O CASULO
Fechei-me dentro de mim e deixei que uma hecatombe de recordações me soterrasse. Fiquei surpreendida de não ter visto uma única recordação boa. Que teria acontecido? Nesta altura o mal que me faziam era mais significativo. É normal que tivesse ficado em destaque na minha memória para sempre. Remexi nas cinzas do passado e acabei por encontrar algumas coisas boas. Devem ter sido estas coisas boas que evitaram o meu naufrágio.
Lembro-me perfeitamente que sempre tive memória de elefante e ainda hoje recordo as coisas antigas como se estivesse assistindo a um filme na pantalha da vida, com uma nitidez impressionante. Já as mais recentes, esqueço com facilidade.
De qualquer modo, o facto de estar viva é uma coisa boa, a vida é uma benção. Que me importa agora o que me fizeram no passado? Quando eu era criança, cometiam-se atrocidades, estou a falar de crimes que eram praticados como se fossem coisas normais. Ainda bem que esses crimes, hoje têm nome e são punidos pela lei para salvaguarda de crianças inocentes. As crianças são todas inocentes, são crianças.
Fui obrigada a crescer num mundo só meu que eu mesma construí, circundado por muros de betão armado. Não queria deixar entrar o mal, ilusão de garota inocente e ingénua, esse mal que me acorrentou a uma mentira vil e infame e só me largou, já na idade adulta, no dia que tive coragem de derrubar os meus medos e as minhas fragilidades e rebentar as correntes enfrentando os meus agressores.
Vivi durante longo tempo acompanhada pela raiva, pela revolta e pela busca incessante de mim própria. Esta era uma batalha secreta que eu travava comigo dentro de mim. Queria saber quem era, donde tinha vindo, para onde ia e porque tinha vindo. Eu não me identificava com nada, o que fazia parte do meu círculo era tudo demasiado comezinho. Sentia-me um alienígena largado numa selva, num habitat completamente hostil. Contudo, eu sabia que iria curar todas as minhas mazelas. Eu sarei as minhas feridas e hoje podem chover picaretas, porque não me derrubam nem metem medo.
Perdoei os meus abusadores, abusadores são todos aqueles que maltratam, infringem e desrespeitam os direitos de outrem. Reconciliei-me com o meu passado, a raiva deu lugar ao amor e a revolta ao apaziguamento.
Aprendi a amar toda a gente incluindo os que me fizeram mal, embora não consiga sentir proximidade, como se existisse um fosso de permeio mas o amor e o carinho que ponho em tudo é genuíno em mim.

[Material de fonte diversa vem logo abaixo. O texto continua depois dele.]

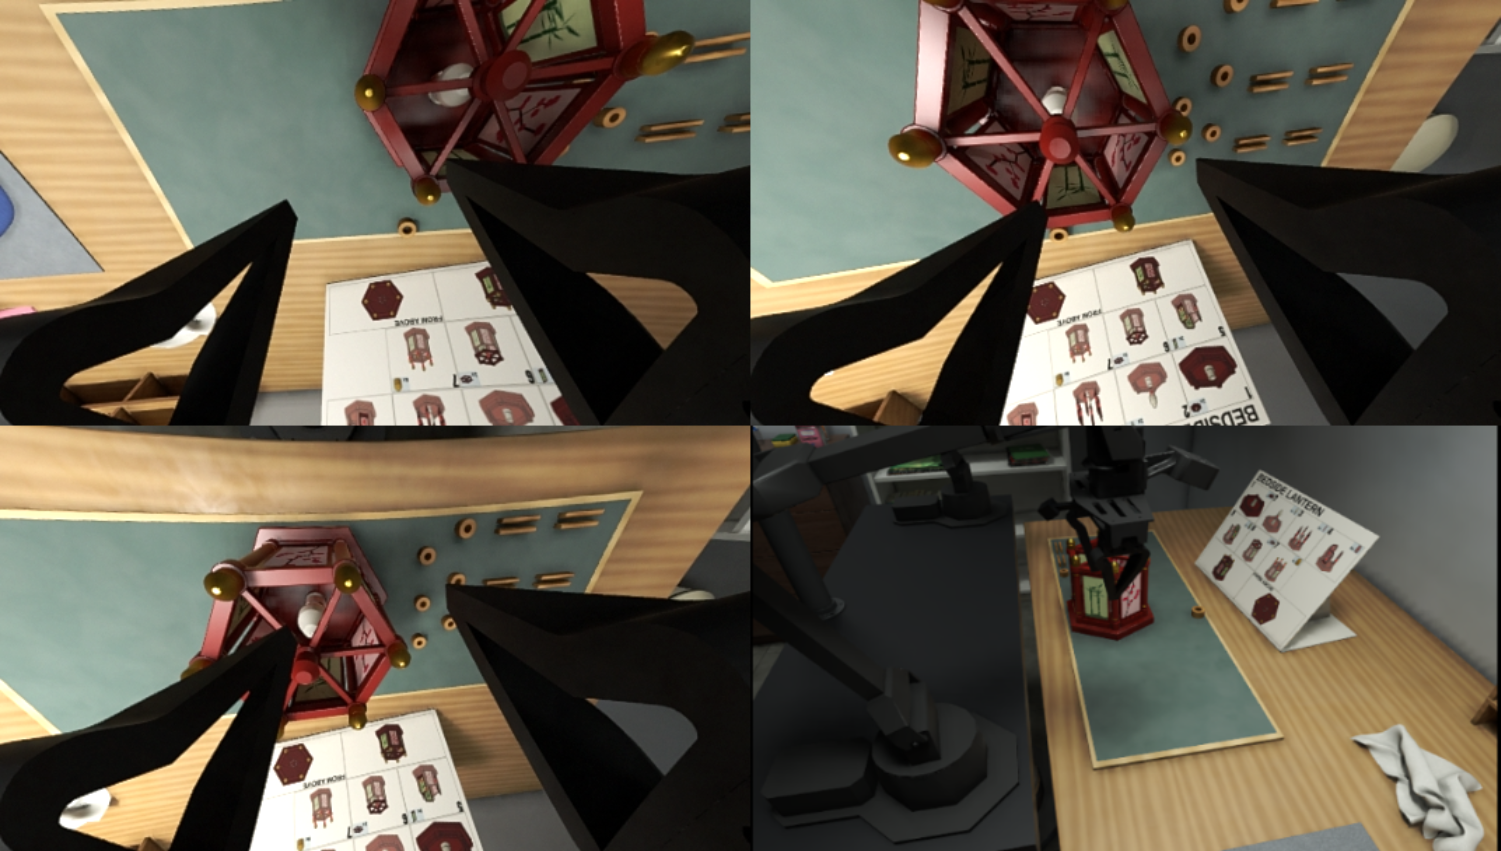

Estou grata á vida e a Deus que me deu força e coragem para me reconstruír, colocando ao meu dispor sólidos materiais que pacientemente ia adquirindo e proporcionando-me as ferramentas adequadas, ganhas nos vários desafios.
Jamais farei aos outros o que me fizeram a mim. Evoluí, criando uma mente aberta e uma postura dinâmica e generosa, mas também me tornei mais cautelosa, como se estivesse sempre na defensiva, esperando um ataque a qualquer momento.
Nunca se deixem contaminar pelo mal. Embora muitas vezes pareça ser o caminho mais fácil, não compensa, corrói. Lutem e não deixem que vos tornem pessoas amargas. Um dia o casulo romper-se-á e sairá uma linda borboleta. Sabem qual o meu doce preferido? Arroz doce! Um doce simples e bem docinho, tal como eu!
O que não nos acrescenta, não nos faz falta, é como se não existisse. Não deixem que vos tirem a paz e roubem a vossa idiossincrasia. Mantenham-se firmes, o dia do juízo final chegará!